To the uninitiated, training for a marathon may sound like a solitary pursuit. But if you’ve ever pushed your body to the physical extreme, you’ve no doubt discovered what distance runners have long known to be true: that you can’t achieve your personal best without the support of fellow runners.
Karen Murray, 51, an active member of the NewRo Runners running club in New Rochelle, New York, should know. The mother of three completed her personal goal of finishing 100 marathons in five years last month, a feat she accomplished through personal drive and the encouragement she received every step of the way.
“Some runners like to run solo; however, especially when training, most usually find a run buddy or a group,” said Murray, who wears her nickname “Murray in a Hurry” with pride. “In my case, I found NewRo Runners and love the social aspect and camaraderie of running with a group. I wouldn’t be running the amount I am running if it weren’t for my local run group, and finding all different run groups around the world.”
Indeed, as part of her campaign to challenge herself, the self-professed marathon maniac once finished an astonishing seven marathons in seven days in seven states, expanding her network of friends and mentors with each new race.
Murray’s home base, the NewRo Runners, is now nearly 10 years old and consists of about 200 runners of all ages and abilities. The members, who become fast friends, are committed to building a healthy community and encouraging runners to achieve their goals.
“I love so many things about running,” said Murray. “Being physically fit to participate in almost anything at my age makes me feel more confident. And the absolute best thing about running is the people you meet along the most amazing journey. I have created great friendships with such a fabulous group of runners!”
In fact, Murray credits NewRo Runners veteran Nina Steinberg for inspiring her to find her stride in marathons.
Steinberg, 58, laughed when she recalled meeting Murray for the first time. “Karen really wasn’t a runner when she first joined, but we convinced her to do a Ragnar Relay, which is a weekend trip where people go in vans and run in segments all night long,” she said. “She loved it and made a lot of good friends.”
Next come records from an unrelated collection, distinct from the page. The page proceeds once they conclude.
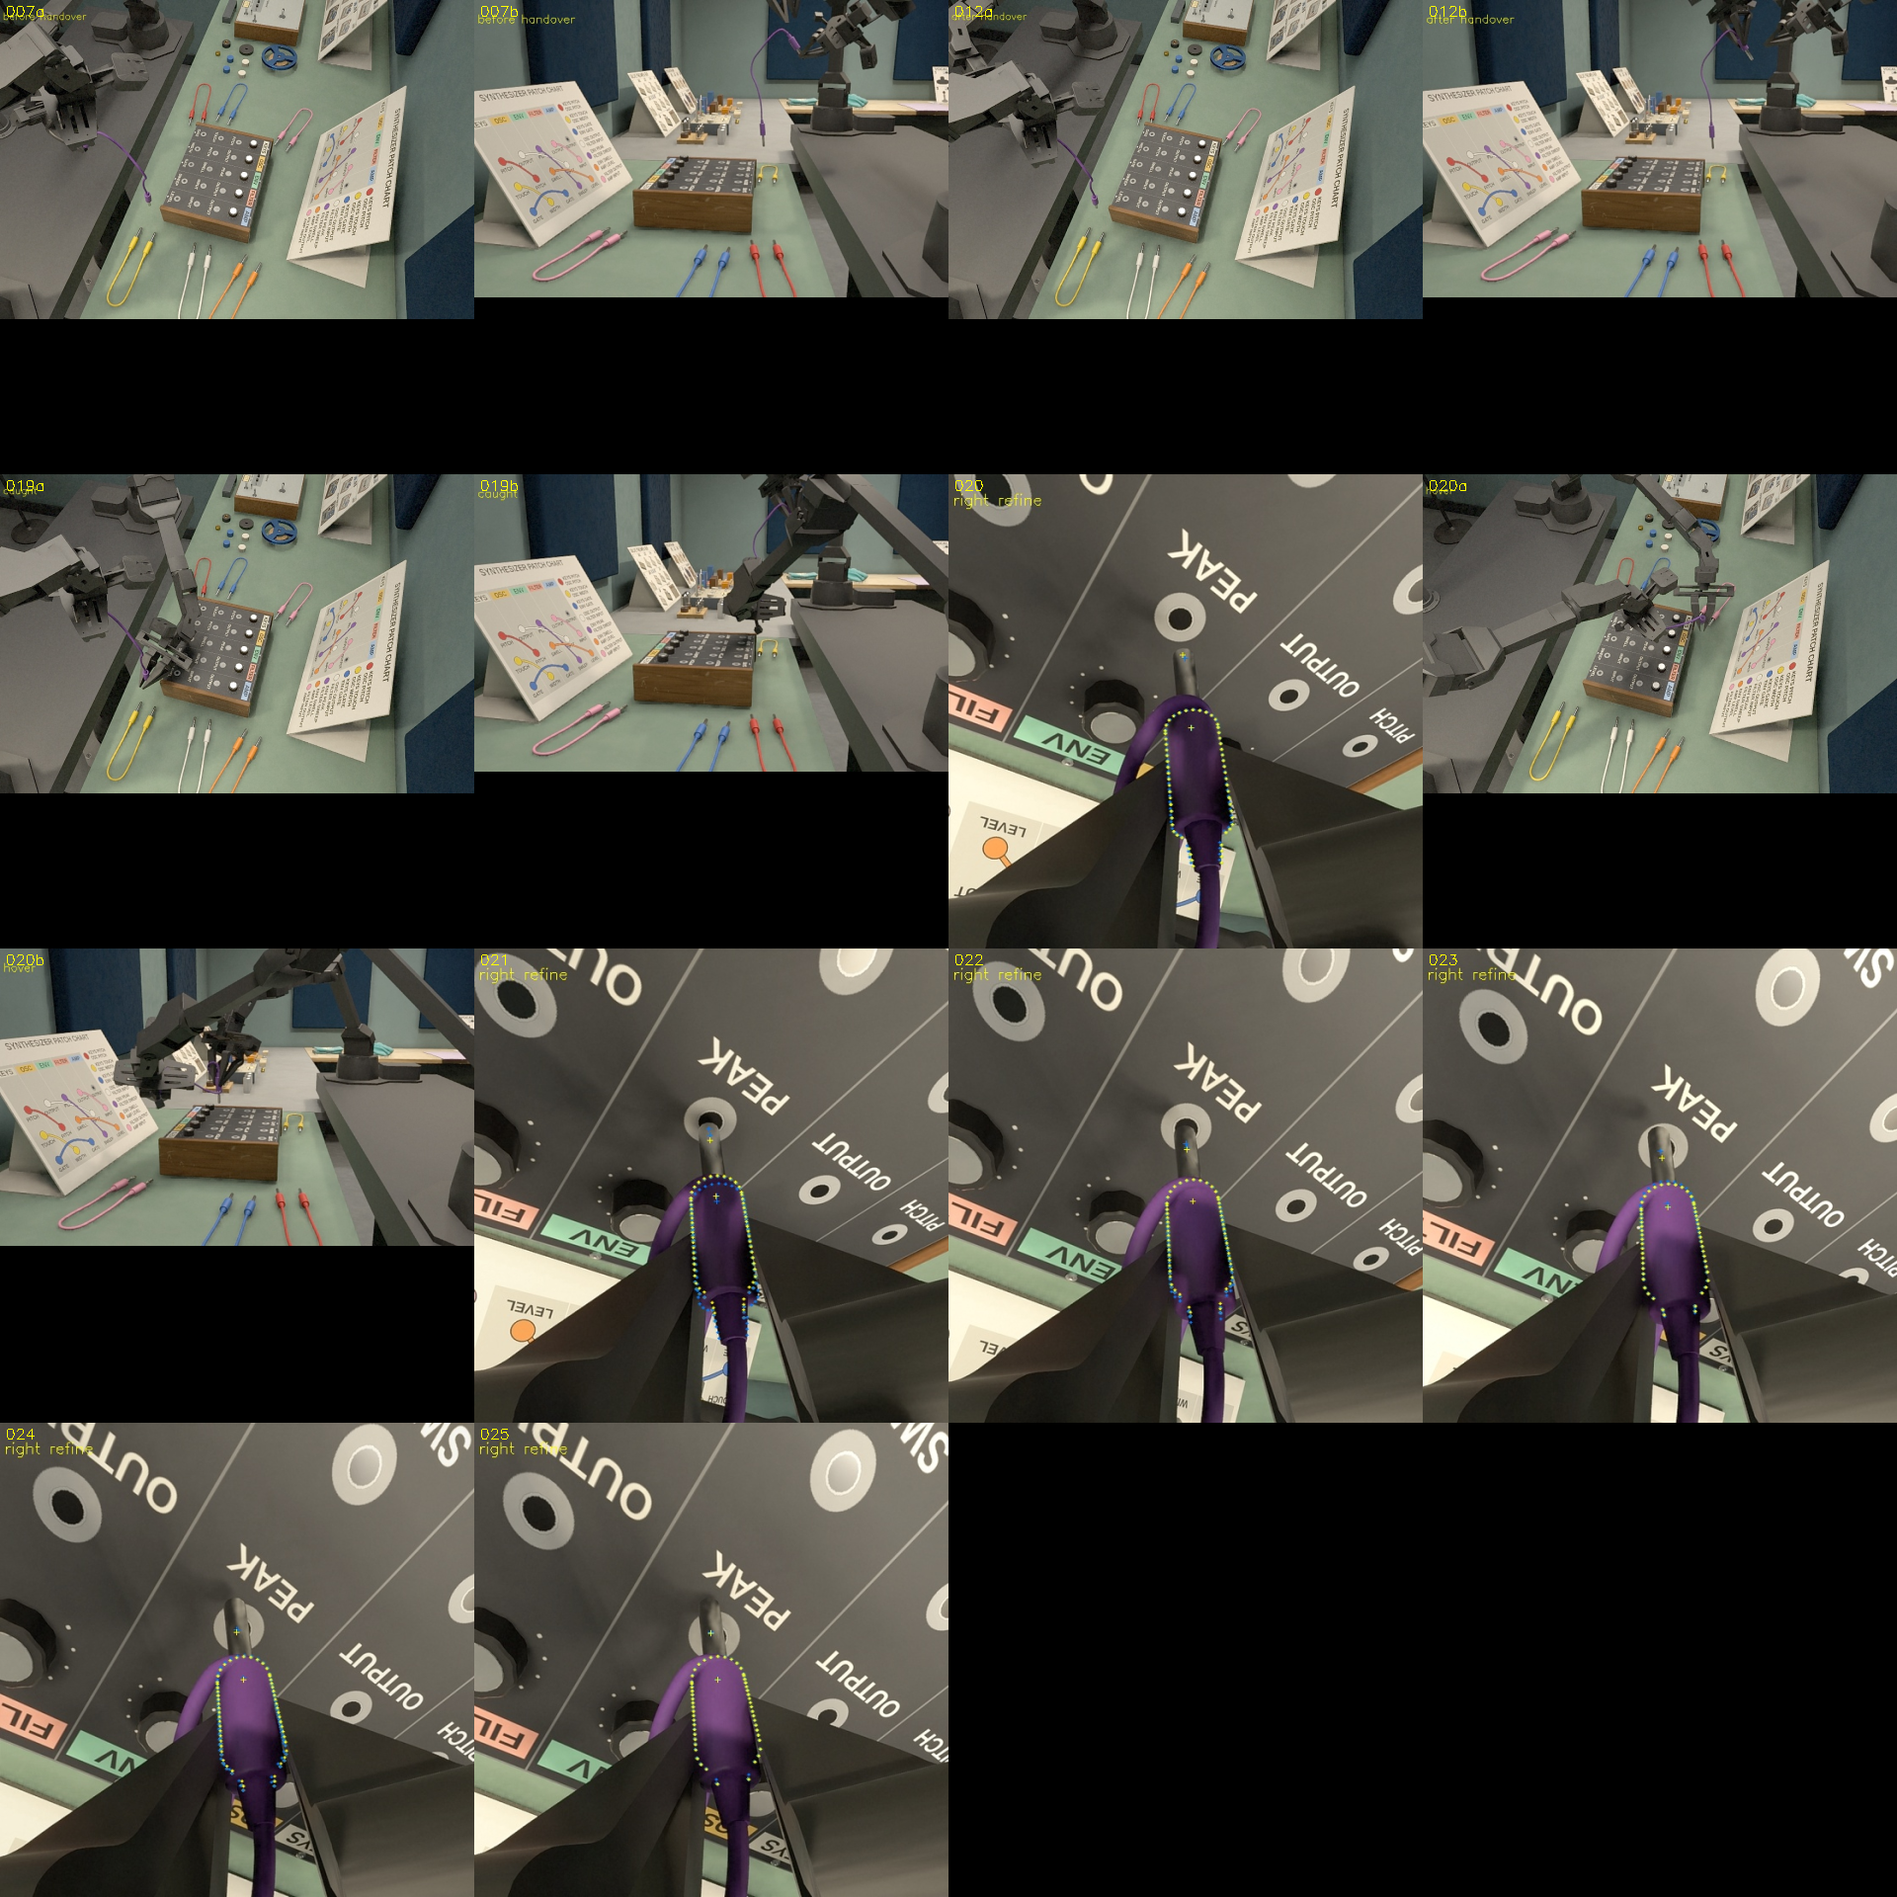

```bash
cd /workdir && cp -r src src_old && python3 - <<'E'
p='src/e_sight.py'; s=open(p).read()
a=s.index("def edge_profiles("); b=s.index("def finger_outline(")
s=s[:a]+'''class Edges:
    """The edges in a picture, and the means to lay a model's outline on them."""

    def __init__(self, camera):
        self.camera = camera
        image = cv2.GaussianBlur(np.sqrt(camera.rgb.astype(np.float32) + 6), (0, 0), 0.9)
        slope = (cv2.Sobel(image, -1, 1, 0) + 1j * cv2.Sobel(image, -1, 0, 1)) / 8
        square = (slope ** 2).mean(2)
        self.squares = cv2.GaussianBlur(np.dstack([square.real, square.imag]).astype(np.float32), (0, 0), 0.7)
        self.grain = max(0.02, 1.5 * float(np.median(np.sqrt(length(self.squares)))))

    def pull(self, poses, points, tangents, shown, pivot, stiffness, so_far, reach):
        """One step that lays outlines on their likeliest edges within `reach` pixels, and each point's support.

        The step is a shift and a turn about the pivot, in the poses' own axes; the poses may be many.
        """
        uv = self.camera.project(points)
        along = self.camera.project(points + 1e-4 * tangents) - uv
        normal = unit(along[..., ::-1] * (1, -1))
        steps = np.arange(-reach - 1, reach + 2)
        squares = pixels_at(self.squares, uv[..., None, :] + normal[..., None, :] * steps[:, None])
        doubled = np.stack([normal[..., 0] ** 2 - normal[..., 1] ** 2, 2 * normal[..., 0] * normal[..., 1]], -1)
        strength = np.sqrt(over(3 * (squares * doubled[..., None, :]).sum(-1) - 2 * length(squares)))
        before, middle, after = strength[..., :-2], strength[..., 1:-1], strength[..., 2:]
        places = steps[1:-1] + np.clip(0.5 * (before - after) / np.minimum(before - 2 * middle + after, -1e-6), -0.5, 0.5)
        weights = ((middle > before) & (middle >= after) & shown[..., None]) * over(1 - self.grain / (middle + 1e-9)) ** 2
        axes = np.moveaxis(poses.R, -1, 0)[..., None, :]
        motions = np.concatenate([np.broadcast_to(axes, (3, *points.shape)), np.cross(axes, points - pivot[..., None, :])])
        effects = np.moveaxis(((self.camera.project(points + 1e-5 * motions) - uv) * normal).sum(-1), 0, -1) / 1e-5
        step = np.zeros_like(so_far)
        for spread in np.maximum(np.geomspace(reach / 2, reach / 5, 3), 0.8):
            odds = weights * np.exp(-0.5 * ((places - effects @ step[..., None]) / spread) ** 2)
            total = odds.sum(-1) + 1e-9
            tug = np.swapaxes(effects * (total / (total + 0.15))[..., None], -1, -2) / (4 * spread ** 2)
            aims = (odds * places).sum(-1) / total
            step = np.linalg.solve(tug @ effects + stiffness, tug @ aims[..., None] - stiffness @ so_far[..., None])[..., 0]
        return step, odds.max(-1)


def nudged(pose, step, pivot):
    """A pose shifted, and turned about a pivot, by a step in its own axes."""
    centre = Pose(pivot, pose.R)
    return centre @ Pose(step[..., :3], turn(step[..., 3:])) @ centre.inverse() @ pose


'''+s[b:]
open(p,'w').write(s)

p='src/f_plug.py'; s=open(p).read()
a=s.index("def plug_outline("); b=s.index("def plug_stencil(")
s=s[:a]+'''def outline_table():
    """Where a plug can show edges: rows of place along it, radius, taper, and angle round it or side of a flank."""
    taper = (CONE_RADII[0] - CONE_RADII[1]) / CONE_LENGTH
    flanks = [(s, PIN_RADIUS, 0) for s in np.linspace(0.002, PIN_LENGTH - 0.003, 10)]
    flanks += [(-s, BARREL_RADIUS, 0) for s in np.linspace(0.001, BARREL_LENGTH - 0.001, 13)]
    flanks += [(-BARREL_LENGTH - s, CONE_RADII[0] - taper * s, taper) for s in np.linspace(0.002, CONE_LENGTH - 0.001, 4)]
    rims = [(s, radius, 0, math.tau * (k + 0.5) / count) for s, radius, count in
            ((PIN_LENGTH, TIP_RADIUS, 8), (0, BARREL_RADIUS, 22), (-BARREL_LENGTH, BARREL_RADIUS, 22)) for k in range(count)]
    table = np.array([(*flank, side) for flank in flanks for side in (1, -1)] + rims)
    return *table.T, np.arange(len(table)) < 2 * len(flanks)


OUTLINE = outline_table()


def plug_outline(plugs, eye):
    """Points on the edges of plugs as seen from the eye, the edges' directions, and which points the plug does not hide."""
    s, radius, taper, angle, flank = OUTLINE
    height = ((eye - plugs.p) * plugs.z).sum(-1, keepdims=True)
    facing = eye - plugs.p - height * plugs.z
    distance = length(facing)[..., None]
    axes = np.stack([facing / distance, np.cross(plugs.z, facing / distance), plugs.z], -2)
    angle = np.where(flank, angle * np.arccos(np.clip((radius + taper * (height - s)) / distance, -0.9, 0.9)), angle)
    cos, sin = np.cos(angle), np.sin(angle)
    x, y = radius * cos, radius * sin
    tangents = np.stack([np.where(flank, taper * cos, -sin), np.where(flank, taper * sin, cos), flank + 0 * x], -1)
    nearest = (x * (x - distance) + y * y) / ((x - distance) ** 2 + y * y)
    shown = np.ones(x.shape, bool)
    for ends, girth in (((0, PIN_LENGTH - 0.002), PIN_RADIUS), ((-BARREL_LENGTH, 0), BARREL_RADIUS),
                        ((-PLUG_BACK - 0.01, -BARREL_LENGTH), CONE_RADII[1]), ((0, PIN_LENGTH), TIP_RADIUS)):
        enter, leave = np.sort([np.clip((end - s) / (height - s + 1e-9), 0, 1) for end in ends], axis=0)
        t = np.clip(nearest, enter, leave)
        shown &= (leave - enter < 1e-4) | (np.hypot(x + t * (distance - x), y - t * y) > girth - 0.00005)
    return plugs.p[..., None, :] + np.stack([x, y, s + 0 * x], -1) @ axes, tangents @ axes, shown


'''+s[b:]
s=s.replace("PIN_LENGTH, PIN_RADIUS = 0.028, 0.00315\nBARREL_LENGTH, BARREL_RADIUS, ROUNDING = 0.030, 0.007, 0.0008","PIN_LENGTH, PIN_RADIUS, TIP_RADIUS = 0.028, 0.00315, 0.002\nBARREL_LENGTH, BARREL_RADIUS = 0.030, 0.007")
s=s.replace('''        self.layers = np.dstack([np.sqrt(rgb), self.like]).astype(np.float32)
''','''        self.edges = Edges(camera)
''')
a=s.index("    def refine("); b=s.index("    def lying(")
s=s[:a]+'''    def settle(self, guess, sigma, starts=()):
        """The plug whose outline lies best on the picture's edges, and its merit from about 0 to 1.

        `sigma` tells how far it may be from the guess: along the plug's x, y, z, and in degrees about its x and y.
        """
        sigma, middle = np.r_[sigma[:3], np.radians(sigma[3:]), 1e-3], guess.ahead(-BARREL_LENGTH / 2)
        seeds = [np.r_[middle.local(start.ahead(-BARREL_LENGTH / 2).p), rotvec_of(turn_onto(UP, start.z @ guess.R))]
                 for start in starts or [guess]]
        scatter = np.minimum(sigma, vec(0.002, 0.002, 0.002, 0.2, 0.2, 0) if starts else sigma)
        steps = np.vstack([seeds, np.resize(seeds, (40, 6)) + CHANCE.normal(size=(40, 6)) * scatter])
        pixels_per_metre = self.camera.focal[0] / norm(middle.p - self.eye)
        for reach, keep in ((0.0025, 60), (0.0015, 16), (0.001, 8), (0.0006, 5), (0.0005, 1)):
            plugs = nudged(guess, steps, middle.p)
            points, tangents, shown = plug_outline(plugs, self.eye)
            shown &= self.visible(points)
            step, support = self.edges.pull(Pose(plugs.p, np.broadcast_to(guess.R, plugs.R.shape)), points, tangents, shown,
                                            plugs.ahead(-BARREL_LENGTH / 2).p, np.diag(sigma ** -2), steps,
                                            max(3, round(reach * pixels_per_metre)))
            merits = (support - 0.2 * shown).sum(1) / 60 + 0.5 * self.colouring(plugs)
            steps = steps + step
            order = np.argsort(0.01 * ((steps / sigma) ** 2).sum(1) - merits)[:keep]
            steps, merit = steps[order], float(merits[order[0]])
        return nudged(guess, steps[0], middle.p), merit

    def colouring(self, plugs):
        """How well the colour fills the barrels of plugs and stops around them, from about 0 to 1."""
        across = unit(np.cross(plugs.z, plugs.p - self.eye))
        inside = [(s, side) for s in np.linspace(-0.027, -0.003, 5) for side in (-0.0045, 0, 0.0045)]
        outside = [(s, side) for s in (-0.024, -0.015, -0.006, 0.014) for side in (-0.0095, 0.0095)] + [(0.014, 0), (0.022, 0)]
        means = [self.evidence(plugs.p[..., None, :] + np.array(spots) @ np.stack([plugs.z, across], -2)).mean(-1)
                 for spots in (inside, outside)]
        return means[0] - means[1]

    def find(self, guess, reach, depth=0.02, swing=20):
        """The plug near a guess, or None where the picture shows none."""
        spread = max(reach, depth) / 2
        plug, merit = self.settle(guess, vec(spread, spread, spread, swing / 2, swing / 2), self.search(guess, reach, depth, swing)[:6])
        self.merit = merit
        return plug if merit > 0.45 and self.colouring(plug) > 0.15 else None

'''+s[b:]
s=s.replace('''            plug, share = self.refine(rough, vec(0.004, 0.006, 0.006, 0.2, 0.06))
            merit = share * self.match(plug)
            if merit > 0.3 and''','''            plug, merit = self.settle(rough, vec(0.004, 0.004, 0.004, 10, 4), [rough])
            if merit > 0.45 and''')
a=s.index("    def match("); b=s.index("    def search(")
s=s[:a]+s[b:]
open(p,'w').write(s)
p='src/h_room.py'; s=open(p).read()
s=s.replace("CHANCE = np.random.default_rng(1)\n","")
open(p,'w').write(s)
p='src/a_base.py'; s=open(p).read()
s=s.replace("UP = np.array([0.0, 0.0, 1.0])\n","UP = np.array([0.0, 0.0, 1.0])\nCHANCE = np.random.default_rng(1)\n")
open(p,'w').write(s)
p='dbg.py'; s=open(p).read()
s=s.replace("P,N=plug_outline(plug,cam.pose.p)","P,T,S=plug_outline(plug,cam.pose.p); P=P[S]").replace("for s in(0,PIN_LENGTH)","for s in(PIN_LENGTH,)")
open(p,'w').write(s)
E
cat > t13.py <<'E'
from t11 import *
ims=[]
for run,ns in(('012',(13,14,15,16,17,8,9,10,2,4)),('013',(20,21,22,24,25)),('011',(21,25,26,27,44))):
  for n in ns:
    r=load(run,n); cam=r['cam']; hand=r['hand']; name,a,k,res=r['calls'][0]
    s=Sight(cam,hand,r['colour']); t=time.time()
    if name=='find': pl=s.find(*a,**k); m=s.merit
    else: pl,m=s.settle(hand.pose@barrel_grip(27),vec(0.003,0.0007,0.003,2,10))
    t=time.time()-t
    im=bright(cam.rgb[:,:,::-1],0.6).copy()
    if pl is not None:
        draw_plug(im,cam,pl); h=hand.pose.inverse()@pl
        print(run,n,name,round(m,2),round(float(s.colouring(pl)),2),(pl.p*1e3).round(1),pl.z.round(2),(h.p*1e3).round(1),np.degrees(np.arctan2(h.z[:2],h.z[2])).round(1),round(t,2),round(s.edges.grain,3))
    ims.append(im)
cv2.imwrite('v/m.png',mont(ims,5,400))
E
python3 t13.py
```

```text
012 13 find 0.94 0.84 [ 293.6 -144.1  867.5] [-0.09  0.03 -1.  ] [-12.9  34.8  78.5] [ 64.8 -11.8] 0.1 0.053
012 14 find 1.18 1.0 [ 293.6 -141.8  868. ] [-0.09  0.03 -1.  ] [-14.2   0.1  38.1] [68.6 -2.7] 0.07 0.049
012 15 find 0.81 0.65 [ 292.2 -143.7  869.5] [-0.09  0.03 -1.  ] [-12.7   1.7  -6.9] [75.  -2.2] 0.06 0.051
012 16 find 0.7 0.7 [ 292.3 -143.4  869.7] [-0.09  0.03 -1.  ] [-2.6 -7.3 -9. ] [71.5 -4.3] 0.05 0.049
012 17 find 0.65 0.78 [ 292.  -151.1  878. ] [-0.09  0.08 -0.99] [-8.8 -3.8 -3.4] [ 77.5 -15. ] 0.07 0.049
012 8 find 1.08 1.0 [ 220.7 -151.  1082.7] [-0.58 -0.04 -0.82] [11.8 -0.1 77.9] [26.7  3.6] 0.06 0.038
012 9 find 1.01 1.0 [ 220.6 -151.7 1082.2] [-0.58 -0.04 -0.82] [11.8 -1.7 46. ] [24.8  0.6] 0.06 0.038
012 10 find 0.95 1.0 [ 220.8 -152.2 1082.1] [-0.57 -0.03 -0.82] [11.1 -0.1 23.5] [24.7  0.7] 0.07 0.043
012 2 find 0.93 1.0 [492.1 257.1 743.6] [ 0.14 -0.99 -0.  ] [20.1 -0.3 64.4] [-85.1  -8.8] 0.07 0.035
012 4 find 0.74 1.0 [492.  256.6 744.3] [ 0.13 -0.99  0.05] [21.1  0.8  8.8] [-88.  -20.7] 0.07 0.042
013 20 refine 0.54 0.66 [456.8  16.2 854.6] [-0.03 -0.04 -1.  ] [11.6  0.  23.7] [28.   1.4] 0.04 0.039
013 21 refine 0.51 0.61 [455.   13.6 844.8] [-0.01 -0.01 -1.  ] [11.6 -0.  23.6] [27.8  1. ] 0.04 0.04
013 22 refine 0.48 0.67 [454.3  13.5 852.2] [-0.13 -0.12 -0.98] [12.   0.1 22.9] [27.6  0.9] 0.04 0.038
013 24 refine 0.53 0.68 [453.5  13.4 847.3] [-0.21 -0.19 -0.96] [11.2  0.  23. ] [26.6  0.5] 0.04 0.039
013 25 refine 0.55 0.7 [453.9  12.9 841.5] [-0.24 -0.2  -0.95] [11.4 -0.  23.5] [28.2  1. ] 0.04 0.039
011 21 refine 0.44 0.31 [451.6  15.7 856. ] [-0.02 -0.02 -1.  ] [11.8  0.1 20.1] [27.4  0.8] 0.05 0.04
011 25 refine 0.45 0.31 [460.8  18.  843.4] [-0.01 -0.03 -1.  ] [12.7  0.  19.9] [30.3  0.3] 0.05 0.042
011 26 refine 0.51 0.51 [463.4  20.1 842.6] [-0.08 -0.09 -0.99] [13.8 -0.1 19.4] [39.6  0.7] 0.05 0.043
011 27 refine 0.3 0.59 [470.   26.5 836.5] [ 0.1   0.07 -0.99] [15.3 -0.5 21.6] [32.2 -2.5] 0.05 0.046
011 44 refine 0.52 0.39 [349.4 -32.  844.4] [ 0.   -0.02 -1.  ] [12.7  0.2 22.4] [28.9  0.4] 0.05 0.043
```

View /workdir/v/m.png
The group had just started training for a marathon at that time, and Steinberg said she convinced Murray to join them.
“She wasn’t confident that she could do it, but she tried it and found out she could,” said Steinberg, who views running as a metaphor for life. “If you can push through that last six miles, when your mind and body are telling you to quit, you can translate that into other parts of your life.”
Steinberg said running is contagious, and not just because of the runner’s high so many say they experience after a sustained period of exercise.
“I really run for the social aspects of it,” she said. “These are my friends. We all had a run together this morning, and then we went out for breakfast. It’s fun. There’s lots of laughing and talking. We all support each other.”
Modeling Steinberg’s mentorship, Murray now helps coach some of the newer members of the NewRo Runners who have set their sights on completing a marathon. She sends inspirational emails, suggests weekly marathon training schedules, offers one-on-one advice, and, on race day, can often be found running below her pace to help others cross the finish line.
“Karen is a big asset for the NewRo Runners club,” said Travis Dowell, 67, a recent retiree who completed his first marathon this fall on an unseasonably hot day in the Hamptons on Long Island, New York. “During my training, she called me and checked in by email to ask how I was doing. She really takes an interest in anyone who says they’d like to try a marathon.”
Dowell said Murray also called him immediately after his first marathon to talk shop. “We went over the whole race together and how it went,” he said. “She asked if I ran out of energy at any point and if so at what mile. And she asked if I brought plenty of liquids and energy bars, and what body parts ached during or after, so I could adjust the mechanics of my run.”
Dowell, who plans to continue training for distance races, said the social aspect of running not only makes the sport more fun, but it also motivates you to excel.
“When you train, you are going at your own pace, but you don’t really challenge yourself until you start running with other people and see them pass you by,” he said. “It’s very motivating, and it helps you step up your pace.”
From Murray’s perspective, the time she spends mentoring new runners is not necessarily worthy of praise. It’s merely a matter of paying it forward.
“It is true that I have run with runners for all different reasons,” she said. “I have run with first-time marathoners to give them confidence (and to have fun). I have run with runners to just be a friend —whether it was their birthday run, or just because they have asked me to run with them. Running has given me so much that all I want to do is give back to others in turn, and hope that they can experience what I have experienced in meeting so many dynamic people.”